Malek turns to leave, his heavy cloak swirling around him. Asema opens the doors, her face a mask of stone, though I catch the relief in her eyes that no blood was shed.

Malek pauses at the threshold. He does not look at me.

He looks at Leora.

She is standing perfectly still in the shadows, her head bowed, her hands clutching the empty wine pitcher. But the air around her still hums with the residue of the power she projected. To a sensitive eye, she must look like a beacon in the gloom.

Malek’s eyes narrow. He inhales, tasting the air. He looks from her to me, a slow, dawning suspicion tightening his features.

He says nothing. He simply gives a short, sharp nod—not of farewell, but of acknowledgement—and strides out into the corridor.

The doors close.

I stare at the wood, my heart hammering a rhythm I can no longer suppress.

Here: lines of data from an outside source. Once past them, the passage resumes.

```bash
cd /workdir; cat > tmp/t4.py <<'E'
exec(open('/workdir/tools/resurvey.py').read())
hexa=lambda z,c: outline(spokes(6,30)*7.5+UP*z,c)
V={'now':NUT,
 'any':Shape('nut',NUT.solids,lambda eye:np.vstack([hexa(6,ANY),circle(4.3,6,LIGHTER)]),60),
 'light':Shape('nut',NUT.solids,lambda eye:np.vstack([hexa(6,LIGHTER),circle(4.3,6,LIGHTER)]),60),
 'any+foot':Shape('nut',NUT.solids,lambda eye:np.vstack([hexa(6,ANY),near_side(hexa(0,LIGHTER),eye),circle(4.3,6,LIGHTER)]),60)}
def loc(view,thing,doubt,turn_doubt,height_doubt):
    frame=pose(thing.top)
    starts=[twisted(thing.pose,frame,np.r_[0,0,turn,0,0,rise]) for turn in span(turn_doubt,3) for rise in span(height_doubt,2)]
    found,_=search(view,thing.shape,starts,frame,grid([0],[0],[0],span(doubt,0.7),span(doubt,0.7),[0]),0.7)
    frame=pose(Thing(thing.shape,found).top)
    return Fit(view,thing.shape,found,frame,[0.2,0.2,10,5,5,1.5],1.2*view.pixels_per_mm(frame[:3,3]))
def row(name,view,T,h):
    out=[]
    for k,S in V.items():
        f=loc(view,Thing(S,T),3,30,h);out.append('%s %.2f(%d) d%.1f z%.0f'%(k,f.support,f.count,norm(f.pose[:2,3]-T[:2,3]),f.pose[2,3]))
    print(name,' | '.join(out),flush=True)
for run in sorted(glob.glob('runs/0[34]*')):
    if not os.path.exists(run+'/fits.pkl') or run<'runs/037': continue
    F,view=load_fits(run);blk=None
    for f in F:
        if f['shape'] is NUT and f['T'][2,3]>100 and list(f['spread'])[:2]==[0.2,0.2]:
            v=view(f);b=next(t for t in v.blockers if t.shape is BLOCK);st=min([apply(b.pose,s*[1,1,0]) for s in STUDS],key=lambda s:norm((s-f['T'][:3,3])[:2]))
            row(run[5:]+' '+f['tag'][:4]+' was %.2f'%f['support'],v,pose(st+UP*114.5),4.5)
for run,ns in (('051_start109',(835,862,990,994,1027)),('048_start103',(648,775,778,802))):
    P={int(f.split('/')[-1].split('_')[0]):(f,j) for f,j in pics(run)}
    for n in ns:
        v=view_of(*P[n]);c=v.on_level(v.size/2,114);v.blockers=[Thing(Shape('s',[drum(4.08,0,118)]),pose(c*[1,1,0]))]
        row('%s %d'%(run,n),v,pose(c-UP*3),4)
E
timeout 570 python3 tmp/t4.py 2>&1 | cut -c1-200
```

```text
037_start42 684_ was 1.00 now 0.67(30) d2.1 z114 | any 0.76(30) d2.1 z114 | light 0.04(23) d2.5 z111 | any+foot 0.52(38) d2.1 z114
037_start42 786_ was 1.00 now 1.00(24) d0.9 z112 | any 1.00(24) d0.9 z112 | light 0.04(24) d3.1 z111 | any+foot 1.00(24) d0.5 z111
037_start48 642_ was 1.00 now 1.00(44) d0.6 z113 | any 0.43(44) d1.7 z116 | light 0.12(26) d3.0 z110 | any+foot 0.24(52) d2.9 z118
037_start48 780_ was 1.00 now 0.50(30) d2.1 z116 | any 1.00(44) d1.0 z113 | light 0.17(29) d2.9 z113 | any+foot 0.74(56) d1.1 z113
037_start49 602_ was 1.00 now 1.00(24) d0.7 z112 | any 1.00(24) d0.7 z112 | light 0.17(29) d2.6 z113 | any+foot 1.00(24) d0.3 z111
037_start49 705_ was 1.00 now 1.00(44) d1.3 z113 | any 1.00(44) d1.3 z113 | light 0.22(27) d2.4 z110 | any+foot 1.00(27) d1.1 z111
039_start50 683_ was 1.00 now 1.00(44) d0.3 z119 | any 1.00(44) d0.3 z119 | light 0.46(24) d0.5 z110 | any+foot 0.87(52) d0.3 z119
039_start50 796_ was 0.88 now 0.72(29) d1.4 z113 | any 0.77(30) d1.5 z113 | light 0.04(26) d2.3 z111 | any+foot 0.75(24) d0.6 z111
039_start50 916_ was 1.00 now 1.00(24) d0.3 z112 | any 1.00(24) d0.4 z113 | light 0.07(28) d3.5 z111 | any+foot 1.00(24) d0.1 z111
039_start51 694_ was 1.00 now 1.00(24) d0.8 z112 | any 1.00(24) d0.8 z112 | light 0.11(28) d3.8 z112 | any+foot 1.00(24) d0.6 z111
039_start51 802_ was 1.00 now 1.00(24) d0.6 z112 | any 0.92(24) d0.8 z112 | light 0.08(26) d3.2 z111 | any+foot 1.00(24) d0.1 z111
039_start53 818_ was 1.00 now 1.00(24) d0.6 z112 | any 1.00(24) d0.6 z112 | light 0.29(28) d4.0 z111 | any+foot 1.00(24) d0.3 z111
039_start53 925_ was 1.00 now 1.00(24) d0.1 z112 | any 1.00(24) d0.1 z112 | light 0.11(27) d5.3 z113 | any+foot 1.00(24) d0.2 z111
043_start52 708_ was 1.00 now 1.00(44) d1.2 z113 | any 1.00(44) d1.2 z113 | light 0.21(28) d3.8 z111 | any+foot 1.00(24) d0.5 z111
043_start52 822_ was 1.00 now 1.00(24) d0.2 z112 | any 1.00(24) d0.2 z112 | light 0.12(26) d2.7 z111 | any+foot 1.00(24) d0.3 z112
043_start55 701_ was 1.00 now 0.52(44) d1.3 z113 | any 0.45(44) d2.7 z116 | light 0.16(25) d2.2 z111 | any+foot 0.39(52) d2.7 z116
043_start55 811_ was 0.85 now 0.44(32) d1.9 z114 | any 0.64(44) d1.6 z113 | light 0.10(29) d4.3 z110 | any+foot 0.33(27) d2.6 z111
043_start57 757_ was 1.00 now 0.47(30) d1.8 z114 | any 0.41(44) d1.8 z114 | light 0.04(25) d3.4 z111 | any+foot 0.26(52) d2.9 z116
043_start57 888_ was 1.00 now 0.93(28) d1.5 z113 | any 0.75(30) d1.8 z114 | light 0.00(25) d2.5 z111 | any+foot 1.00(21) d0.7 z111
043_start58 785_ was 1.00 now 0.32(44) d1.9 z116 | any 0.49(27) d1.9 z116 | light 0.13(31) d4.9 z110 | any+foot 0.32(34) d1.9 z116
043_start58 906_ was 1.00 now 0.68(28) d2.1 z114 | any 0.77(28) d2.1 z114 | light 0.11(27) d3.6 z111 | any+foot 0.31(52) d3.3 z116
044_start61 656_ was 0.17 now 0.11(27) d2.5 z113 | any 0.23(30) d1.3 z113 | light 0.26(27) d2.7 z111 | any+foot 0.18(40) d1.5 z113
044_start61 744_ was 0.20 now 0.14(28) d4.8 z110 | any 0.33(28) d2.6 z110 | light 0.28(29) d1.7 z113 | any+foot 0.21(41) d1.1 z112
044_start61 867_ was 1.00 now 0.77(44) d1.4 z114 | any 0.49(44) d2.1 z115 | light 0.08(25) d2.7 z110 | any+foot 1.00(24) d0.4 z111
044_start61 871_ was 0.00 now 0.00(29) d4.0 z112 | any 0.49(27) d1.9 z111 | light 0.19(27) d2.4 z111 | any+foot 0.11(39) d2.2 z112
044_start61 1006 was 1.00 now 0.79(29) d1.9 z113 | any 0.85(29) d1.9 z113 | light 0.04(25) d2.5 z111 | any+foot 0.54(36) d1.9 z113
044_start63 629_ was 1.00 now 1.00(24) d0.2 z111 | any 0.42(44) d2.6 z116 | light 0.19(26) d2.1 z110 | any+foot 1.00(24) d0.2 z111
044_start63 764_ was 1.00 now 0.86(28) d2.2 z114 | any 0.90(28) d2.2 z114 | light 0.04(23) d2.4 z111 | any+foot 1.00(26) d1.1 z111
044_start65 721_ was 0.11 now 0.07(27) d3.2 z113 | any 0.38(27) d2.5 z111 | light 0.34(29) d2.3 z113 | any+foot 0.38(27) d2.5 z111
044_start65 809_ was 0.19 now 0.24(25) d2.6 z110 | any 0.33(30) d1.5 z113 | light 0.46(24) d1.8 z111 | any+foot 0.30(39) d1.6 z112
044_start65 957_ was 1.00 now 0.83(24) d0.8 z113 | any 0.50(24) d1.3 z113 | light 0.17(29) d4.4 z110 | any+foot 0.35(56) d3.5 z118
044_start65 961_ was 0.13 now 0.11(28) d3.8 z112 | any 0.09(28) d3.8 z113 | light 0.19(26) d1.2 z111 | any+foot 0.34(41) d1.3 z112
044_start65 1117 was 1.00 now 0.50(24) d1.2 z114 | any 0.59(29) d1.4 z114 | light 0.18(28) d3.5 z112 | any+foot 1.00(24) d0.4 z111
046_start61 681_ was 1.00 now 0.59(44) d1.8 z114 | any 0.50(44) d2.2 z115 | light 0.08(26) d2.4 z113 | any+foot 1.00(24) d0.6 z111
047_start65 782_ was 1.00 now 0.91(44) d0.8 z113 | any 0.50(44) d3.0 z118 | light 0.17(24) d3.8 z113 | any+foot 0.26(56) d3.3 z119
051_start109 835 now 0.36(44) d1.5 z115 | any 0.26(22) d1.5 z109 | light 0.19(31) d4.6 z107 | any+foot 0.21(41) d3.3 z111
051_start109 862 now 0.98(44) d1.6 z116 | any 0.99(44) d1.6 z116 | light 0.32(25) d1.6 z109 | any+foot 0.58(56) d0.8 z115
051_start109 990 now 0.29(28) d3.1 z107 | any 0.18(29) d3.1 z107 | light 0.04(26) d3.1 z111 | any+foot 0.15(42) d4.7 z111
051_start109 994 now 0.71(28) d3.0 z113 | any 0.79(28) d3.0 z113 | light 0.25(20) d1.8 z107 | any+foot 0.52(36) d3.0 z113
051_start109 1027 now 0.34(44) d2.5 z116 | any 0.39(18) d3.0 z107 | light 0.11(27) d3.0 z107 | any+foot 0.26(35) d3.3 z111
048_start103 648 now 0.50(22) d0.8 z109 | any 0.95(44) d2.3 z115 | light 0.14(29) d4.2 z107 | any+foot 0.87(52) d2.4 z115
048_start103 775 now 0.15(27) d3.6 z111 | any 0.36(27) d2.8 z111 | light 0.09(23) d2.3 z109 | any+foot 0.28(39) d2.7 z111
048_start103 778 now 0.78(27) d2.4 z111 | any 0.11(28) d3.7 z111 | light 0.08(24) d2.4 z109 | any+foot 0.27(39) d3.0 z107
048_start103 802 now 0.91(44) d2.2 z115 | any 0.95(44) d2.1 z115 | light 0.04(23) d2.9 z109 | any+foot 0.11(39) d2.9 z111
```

He saw something. He sensed the connection.

I look at Leora. She is trembling now, the adrenaline fading, leaving her exhausted. She looks at me, waiting for praise, or perhaps just acknowledgement of what she did.

I feel the confidence she gave me curdle into something sour and violent.

"Get out," I whisper.

She flinches. "My Lord?"

"Get out!" I roar, sweeping the heavy silver candelabra off the table. It crashes to the floor, extinguishing the lights, plunging the room into shadows that I can no longer command. "Get to my chambers. Now."

She flees.

I sit alone in the dark, clutching the arms of my chair. I won the battle. But as I look over my dead ring and feel the ghost of her strength fading from my veins, I know I am losing the war. And Malek knows it too.